Michael appeared so powerful – with a central pressure dropping to 919 millibars – that it was expected to remain a hurricane as it moves over Georgia early Thursday, and unleash damaging winds all the way into the Carolinas, which are still recovering from Hurricane Florence earlier this year. Environment Canada’s long-range models are calling for the possibility of heavy rainfall in parts of Nova Scotia early Friday, depending on how close the system comes to the province.

Before turning to the United States, Michael caused havoc in the Caribbean. In Cuba, it dropped more than 27 centimetres of rain in places, flooding fields, damaging roads, knocking out power and destroying some homes in the western province of Pinar del Rio.

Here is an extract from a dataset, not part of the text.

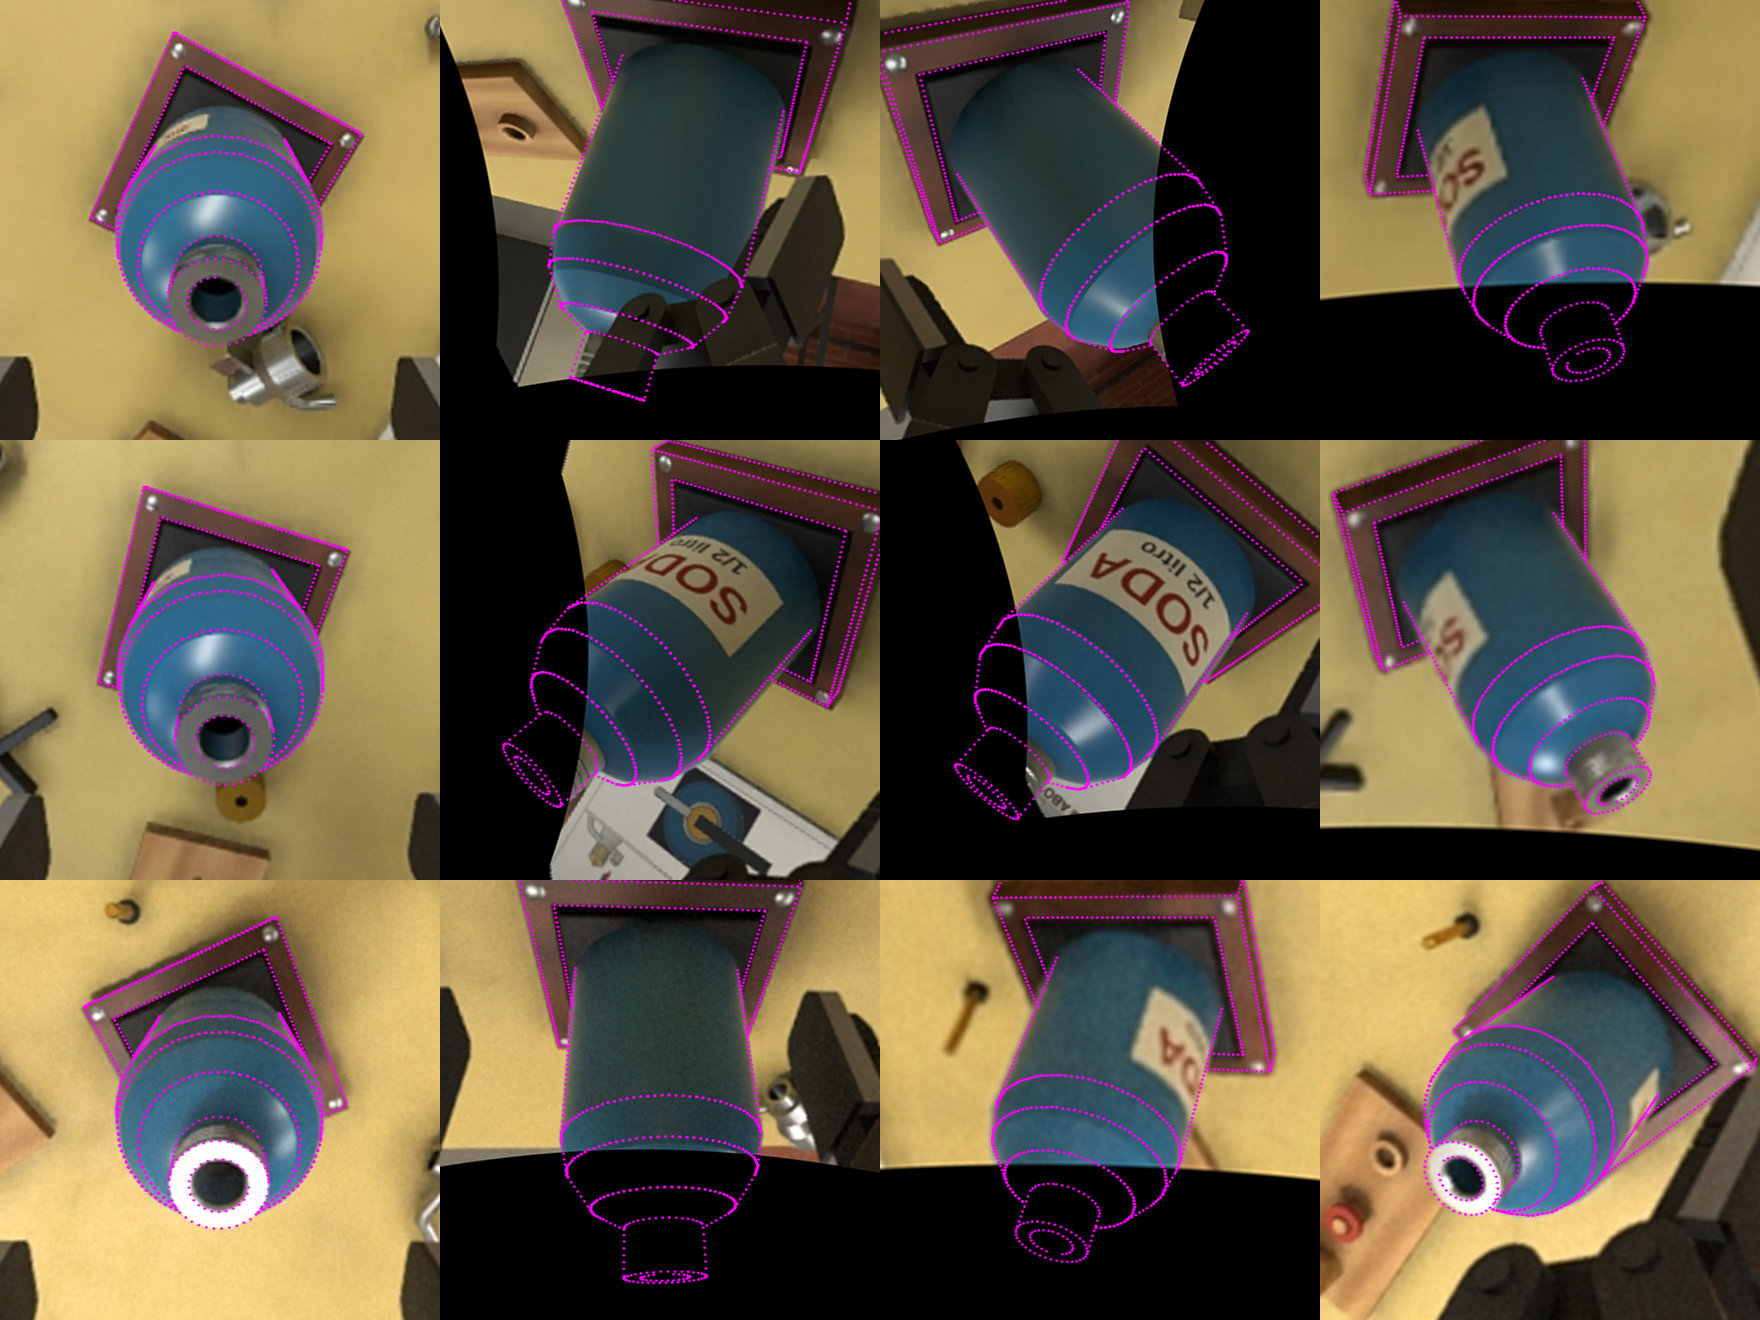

Cuban authorities said they evacuated about 400 people from low-lying areas. Disaster agencies in El Salvador, Honduras and Nicaragua reported 13 deaths as roofs collapsed and residents were carried away by swollen rivers.

Authorities say a Florida Panhandle man was killed by a falling tree as Hurricane Michael tore through the state. Gadsden County Sheriff’s Office spokeswoman Anglie Hightower says they received a call around 6 p.m. Wednesday, saying a tree had crashed through the roof of the man’s Greensboro home and trapped him. Emergency crews were heading to the home, but downed power lines and blocked roads were making the trip difficult.Officials hadn’t immediately confirmed the man’s name.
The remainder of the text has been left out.